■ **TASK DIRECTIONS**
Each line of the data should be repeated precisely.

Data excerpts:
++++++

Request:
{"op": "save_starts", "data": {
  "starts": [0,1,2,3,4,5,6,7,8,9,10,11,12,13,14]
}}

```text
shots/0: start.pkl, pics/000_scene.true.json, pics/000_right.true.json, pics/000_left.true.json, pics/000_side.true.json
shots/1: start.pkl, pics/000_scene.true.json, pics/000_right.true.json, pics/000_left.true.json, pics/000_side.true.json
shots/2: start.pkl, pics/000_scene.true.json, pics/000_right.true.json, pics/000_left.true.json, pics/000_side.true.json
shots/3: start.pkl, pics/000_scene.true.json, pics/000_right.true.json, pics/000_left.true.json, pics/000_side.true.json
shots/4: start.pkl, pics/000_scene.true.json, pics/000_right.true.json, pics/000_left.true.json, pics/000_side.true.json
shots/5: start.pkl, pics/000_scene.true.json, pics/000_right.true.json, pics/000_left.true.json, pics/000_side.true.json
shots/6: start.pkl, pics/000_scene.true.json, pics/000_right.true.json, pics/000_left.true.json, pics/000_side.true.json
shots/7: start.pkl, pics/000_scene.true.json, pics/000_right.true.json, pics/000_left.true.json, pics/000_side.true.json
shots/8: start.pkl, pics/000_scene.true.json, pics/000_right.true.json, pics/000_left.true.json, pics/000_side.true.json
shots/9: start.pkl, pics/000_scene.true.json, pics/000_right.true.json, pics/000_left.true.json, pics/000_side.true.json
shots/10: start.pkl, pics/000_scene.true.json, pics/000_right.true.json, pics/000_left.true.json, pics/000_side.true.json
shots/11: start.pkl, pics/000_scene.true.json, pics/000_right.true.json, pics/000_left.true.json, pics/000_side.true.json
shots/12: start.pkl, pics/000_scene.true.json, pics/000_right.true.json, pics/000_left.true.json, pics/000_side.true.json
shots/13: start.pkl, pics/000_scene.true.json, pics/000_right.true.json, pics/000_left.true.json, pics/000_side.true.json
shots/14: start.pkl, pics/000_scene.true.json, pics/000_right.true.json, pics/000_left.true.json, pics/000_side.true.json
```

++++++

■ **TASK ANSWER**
Request:
{"op": "save_starts", "data": {
  "starts": [0,1,2,3,4,5,6,7,8,9,10,11,12,13,14]
}}

```text
shots/0: start.pkl, pics/000_scene.true.json, pics/000_right.true.json, pics/000_left.true.json, pics/000_side.true.json
shots/1: start.pkl, pics/000_scene.true.json, pics/000_right.true.json, pics/000_left.true.json, pics/000_side.true.json
shots/2: start.pkl, pics/000_scene.true.json, pics/000_right.true.json, pics/000_left.true.json, pics/000_side.true.json
shots/3: start.pkl, pics/000_scene.true.json, pics/000_right.true.json, pics/000_left.true.json, pics/000_side.true.json
shots/4: start.pkl, pics/000_scene.true.json, pics/000_right.true.json, pics/000_left.true.json, pics/000_side.true.json
shots/5: start.pkl, pics/000_scene.true.json, pics/000_right.true.json, pics/000_left.true.json, pics/000_side.true.json
shots/6: start.pkl, pics/000_scene.true.json, pics/000_right.true.json, pics/000_left.true.json, pics/000_side.true.json
shots/7: start.pkl, pics/000_scene.true.json, pics/000_right.true.json, pics/000_left.true.json, pics/000_side.true.json
shots/8: start.pkl, pics/000_scene.true.json, pics/000_right.true.json, pics/000_left.true.json, pics/000_side.true.json
shots/9: start.pkl, pics/000_scene.true.json, pics/000_right.true.json, pics/000_left.true.json, pics/000_side.true.json
shots/10: start.pkl, pics/000_scene.true.json, pics/000_right.true.json, pics/000_left.true.json, pics/000_side.true.json
shots/11: start.pkl, pics/000_scene.true.json, pics/000_right.true.json, pics/000_left.true.json, pics/000_side.true.json
shots/12: start.pkl, pics/000_scene.true.json, pics/000_right.true.json, pics/000_left.true.json, pics/000_side.true.json
shots/13: start.pkl, pics/000_scene.true.json, pics/000_right.true.json, pics/000_left.true.json, pics/000_side.true.json
shots/14: start.pkl, pics/000_scene.true.json, pics/000_right.true.json, pics/000_left.true.json, pics/000_side.true.json
```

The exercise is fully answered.